Sibanye-Stillwater is set to conduct a non pre-emptive cash placing of new ordinary shares, the miner announced on Tuesday evening.
The placing – to "certain institutional investors", according to Sibanye's statement – is being conducted through an accelerated bookbuild, to be launched immediately following the announcement.
It will apply to over 100 million new ordinary no par value shares in the authorised but unissued share capital of the company, representing some 5% of its existing issued ordinary share capital base. This is the maximum allowed under current authorities, Sibanye said.
Based on the current share price, the proceeds would amount to around R1.8bn or US$130m, the statement added.
JP Morgan Securities is acting as sole bookrunner.
"Consistent with our three-year strategic goals, proactive steps to address our balance sheet leverage were taken during 2018, with US$400 million of the US$500 million stream transaction successfully applied towards reducing long term debt," Sibanye said.
"Significant progress on our deleveraging strategy was, however, delayed by the sharp decline in adjusted EBITDA from our SA gold operations in 2018."
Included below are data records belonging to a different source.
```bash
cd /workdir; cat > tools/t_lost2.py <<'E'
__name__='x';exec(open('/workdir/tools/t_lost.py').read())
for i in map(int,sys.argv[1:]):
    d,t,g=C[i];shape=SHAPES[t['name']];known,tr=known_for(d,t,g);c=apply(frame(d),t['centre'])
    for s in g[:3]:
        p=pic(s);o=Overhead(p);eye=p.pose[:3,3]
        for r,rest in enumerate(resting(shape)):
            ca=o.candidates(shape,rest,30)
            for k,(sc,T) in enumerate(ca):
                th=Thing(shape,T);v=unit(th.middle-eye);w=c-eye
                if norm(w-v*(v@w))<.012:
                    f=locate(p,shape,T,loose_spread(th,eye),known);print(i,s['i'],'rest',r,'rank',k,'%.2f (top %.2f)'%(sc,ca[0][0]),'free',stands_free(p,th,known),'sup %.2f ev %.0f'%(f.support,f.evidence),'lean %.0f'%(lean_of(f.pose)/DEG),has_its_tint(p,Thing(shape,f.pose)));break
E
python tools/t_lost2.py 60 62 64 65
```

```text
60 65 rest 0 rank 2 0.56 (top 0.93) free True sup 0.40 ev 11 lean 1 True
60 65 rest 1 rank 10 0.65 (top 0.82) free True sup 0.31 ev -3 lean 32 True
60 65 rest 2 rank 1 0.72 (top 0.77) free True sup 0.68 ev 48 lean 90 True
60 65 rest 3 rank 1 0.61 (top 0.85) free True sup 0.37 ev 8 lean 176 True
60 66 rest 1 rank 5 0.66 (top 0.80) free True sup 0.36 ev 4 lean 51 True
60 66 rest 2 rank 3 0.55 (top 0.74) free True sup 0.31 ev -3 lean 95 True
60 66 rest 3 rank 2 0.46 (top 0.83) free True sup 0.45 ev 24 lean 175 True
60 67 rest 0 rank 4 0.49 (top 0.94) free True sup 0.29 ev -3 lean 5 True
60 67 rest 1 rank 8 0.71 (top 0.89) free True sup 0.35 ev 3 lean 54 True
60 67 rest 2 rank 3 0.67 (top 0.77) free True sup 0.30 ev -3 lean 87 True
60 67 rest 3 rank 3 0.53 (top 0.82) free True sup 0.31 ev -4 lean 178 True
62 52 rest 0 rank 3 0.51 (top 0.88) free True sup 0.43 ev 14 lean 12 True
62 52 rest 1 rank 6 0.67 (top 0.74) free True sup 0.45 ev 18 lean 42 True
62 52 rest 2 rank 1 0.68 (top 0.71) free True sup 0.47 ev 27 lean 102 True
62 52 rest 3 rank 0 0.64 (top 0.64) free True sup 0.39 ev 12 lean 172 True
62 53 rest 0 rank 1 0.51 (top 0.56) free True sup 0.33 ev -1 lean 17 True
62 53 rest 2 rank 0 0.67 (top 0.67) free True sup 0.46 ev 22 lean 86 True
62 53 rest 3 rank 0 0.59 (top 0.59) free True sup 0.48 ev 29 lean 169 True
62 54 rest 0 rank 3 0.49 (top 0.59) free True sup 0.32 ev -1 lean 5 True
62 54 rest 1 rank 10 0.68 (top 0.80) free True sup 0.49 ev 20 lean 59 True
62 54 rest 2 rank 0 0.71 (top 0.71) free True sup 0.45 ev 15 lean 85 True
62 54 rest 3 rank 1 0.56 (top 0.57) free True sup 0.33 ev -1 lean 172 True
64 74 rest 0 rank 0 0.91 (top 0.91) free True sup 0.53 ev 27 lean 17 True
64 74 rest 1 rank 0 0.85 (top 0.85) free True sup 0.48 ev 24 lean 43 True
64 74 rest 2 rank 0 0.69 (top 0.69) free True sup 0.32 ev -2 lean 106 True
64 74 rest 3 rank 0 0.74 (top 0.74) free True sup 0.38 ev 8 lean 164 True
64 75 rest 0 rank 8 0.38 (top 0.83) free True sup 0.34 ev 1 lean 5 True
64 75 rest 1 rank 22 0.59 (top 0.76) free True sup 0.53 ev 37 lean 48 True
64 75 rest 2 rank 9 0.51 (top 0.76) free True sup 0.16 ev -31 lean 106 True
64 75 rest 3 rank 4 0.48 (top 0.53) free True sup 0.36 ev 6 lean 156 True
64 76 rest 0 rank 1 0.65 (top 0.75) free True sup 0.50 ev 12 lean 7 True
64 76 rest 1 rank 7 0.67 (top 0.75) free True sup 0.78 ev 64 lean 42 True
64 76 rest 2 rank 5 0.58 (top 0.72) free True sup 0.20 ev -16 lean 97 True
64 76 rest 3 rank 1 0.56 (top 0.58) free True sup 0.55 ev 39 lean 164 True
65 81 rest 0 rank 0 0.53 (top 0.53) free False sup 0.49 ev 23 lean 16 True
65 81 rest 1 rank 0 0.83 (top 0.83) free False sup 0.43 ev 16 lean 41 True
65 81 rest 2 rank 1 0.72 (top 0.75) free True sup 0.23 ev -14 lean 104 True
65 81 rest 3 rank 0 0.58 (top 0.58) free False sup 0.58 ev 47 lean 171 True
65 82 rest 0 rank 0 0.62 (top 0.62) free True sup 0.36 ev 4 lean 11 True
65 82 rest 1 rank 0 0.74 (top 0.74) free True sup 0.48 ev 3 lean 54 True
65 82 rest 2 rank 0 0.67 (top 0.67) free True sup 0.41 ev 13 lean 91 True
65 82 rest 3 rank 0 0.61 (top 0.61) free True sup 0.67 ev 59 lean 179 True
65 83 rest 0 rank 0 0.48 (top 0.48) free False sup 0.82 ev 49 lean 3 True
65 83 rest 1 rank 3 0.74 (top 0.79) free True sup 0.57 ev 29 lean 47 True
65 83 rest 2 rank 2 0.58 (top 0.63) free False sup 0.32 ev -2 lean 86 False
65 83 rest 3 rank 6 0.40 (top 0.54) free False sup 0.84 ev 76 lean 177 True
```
The company also cited safety-related and "other operational disruptions" that severely impacted production.
It further referred to the Association of Mineworkers and Construction Union (AMCU) strike, which began on 21 November 2018.
"In order to ensure that any potential upcoming events can be negotiated in a strategically appropriate manner, as well as to favourably position the Group for any unforeseen external macro-economic downside risks during this period, management deems it prudent to ensure sufficient financial flexibility for the Group through the proposed placing," Sibanye said.
On Monday, Fin24 reported that according to AMCU, thousands of jobs will be lost at Lonmin over a three-year period following its merger with Sibanye-Stillwater.
AMCU lodged an appeal before the Competition Appeal Court to set aside a 2018 decision by the Competition Tribunal approving the merger.